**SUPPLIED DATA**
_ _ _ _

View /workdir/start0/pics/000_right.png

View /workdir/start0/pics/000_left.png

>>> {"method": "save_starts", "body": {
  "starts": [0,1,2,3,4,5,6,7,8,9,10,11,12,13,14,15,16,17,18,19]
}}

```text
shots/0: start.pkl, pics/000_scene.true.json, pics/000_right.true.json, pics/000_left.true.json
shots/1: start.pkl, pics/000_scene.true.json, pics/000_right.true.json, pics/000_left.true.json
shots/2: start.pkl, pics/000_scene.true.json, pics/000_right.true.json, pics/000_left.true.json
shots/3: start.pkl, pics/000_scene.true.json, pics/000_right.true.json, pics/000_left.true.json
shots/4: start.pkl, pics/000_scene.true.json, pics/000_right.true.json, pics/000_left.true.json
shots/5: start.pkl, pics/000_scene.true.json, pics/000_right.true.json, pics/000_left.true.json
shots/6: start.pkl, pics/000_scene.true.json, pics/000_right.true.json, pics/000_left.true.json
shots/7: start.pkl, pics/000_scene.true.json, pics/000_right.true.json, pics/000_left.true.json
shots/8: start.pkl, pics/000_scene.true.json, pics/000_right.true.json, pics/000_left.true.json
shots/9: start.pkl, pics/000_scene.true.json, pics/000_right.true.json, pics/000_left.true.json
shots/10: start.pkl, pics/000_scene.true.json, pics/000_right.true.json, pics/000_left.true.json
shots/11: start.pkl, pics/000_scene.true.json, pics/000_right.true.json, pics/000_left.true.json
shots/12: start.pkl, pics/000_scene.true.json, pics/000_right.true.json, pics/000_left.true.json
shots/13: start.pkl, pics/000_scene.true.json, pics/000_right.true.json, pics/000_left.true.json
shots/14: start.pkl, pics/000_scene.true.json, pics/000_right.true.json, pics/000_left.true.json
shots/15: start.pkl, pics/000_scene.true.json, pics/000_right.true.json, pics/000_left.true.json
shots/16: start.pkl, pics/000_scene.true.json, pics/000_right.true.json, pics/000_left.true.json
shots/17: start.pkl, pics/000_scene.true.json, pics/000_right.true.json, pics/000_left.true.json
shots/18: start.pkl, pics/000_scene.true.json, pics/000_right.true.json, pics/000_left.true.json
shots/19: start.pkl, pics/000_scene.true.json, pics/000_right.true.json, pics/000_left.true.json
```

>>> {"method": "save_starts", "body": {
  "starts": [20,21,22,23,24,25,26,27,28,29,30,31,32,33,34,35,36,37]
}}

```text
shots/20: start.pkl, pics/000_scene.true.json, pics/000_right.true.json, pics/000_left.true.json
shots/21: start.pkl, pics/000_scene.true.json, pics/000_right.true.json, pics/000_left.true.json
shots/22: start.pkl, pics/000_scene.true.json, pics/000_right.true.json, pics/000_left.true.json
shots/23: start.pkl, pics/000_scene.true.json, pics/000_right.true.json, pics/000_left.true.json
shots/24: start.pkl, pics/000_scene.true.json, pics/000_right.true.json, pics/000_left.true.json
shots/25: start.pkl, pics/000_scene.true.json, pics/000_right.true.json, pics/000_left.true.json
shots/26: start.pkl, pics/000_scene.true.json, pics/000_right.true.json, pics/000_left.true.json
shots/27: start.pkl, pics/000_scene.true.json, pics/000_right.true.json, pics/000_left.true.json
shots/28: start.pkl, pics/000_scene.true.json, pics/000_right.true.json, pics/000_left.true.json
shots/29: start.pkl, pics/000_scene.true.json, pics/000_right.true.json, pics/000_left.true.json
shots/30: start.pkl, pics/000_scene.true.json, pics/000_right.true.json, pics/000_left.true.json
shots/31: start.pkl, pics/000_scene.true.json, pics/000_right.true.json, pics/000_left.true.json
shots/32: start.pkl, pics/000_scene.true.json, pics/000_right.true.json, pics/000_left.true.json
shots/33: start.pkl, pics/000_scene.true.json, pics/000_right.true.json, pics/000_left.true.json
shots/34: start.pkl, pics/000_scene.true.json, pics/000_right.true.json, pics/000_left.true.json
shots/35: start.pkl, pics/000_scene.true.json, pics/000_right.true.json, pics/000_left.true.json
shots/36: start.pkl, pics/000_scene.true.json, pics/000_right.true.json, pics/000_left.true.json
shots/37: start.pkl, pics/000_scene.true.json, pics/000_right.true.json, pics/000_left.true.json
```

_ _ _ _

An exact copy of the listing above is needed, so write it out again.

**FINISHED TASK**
View /workdir/start0/pics/000_right.png

View /workdir/start0/pics/000_left.png

>>> {"method": "save_starts", "body": {
  "starts": [0,1,2,3,4,5,6,7,8,9,10,11,12,13,14,15,16,17,18,19]
}}

```text
shots/0: start.pkl, pics/000_scene.true.json, pics/000_right.true.json, pics/000_left.true.json
shots/1: start.pkl, pics/000_scene.true.json, pics/000_right.true.json, pics/000_left.true.json
shots/2: start.pkl, pics/000_scene.true.json, pics/000_right.true.json, pics/000_left.true.json
shots/3: start.pkl, pics/000_scene.true.json, pics/000_right.true.json, pics/000_left.true.json
shots/4: start.pkl, pics/000_scene.true.json, pics/000_right.true.json, pics/000_left.true.json
shots/5: start.pkl, pics/000_scene.true.json, pics/000_right.true.json, pics/000_left.true.json
shots/6: start.pkl, pics/000_scene.true.json, pics/000_right.true.json, pics/000_left.true.json
shots/7: start.pkl, pics/000_scene.true.json, pics/000_right.true.json, pics/000_left.true.json
shots/8: start.pkl, pics/000_scene.true.json, pics/000_right.true.json, pics/000_left.true.json
shots/9: start.pkl, pics/000_scene.true.json, pics/000_right.true.json, pics/000_left.true.json
shots/10: start.pkl, pics/000_scene.true.json, pics/000_right.true.json, pics/000_left.true.json
shots/11: start.pkl, pics/000_scene.true.json, pics/000_right.true.json, pics/000_left.true.json
shots/12: start.pkl, pics/000_scene.true.json, pics/000_right.true.json, pics/000_left.true.json
shots/13: start.pkl, pics/000_scene.true.json, pics/000_right.true.json, pics/000_left.true.json
shots/14: start.pkl, pics/000_scene.true.json, pics/000_right.true.json, pics/000_left.true.json
shots/15: start.pkl, pics/000_scene.true.json, pics/000_right.true.json, pics/000_left.true.json
shots/16: start.pkl, pics/000_scene.true.json, pics/000_right.true.json, pics/000_left.true.json
shots/17: start.pkl, pics/000_scene.true.json, pics/000_right.true.json, pics/000_left.true.json
shots/18: start.pkl, pics/000_scene.true.json, pics/000_right.true.json, pics/000_left.true.json
shots/19: start.pkl, pics/000_scene.true.json, pics/000_right.true.json, pics/000_left.true.json
```

>>> {"method": "save_starts", "body": {
  "starts": [20,21,22,23,24,25,26,27,28,29,30,31,32,33,34,35,36,37]
}}

```text
shots/20: start.pkl, pics/000_scene.true.json, pics/000_right.true.json, pics/000_left.true.json
shots/21: start.pkl, pics/000_scene.true.json, pics/000_right.true.json, pics/000_left.true.json
shots/22: start.pkl, pics/000_scene.true.json, pics/000_right.true.json, pics/000_left.true.json
shots/23: start.pkl, pics/000_scene.true.json, pics/000_right.true.json, pics/000_left.true.json
shots/24: start.pkl, pics/000_scene.true.json, pics/000_right.true.json, pics/000_left.true.json
shots/25: start.pkl, pics/000_scene.true.json, pics/000_right.true.json, pics/000_left.true.json
shots/26: start.pkl, pics/000_scene.true.json, pics/000_right.true.json, pics/000_left.true.json
shots/27: start.pkl, pics/000_scene.true.json, pics/000_right.true.json, pics/000_left.true.json
shots/28: start.pkl, pics/000_scene.true.json, pics/000_right.true.json, pics/000_left.true.json
shots/29: start.pkl, pics/000_scene.true.json, pics/000_right.true.json, pics/000_left.true.json
shots/30: start.pkl, pics/000_scene.true.json, pics/000_right.true.json, pics/000_left.true.json
shots/31: start.pkl, pics/000_scene.true.json, pics/000_right.true.json, pics/000_left.true.json
shots/32: start.pkl, pics/000_scene.true.json, pics/000_right.true.json, pics/000_left.true.json
shots/33: start.pkl, pics/000_scene.true.json, pics/000_right.true.json, pics/000_left.true.json
shots/34: start.pkl, pics/000_scene.true.json, pics/000_right.true.json, pics/000_left.true.json
shots/35: start.pkl, pics/000_scene.true.json, pics/000_right.true.json, pics/000_left.true.json
shots/36: start.pkl, pics/000_scene.true.json, pics/000_right.true.json, pics/000_left.true.json
shots/37: start.pkl, pics/000_scene.true.json, pics/000_right.true.json, pics/000_left.true.json
```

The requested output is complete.